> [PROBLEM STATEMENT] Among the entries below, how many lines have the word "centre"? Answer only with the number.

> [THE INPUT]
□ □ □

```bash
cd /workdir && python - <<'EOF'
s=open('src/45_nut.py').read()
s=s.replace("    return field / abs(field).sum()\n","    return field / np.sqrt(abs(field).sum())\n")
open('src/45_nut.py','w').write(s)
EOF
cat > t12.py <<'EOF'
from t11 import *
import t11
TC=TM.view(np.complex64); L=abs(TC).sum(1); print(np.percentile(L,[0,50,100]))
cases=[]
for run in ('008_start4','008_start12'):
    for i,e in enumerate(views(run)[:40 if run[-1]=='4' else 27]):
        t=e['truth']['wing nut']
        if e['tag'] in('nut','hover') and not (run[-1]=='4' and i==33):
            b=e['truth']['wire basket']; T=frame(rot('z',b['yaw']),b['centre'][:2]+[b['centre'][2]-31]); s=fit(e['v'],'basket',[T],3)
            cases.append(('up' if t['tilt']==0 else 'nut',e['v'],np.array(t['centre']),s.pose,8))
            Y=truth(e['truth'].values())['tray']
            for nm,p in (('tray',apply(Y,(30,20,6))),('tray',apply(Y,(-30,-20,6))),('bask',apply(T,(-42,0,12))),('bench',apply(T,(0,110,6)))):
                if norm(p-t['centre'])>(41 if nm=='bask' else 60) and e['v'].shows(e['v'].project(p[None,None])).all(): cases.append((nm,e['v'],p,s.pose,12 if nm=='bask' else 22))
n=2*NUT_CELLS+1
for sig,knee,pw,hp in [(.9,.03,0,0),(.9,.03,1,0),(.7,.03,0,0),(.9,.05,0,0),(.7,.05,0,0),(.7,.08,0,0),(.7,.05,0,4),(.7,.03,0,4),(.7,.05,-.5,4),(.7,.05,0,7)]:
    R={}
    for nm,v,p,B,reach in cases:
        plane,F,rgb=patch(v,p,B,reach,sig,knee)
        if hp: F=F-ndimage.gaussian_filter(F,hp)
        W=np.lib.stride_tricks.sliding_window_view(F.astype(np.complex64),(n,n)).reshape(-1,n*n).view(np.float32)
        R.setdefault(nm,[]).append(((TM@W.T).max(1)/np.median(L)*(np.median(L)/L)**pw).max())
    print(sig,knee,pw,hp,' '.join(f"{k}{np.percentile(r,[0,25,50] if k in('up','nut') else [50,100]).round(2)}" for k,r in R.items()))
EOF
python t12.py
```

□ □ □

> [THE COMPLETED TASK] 3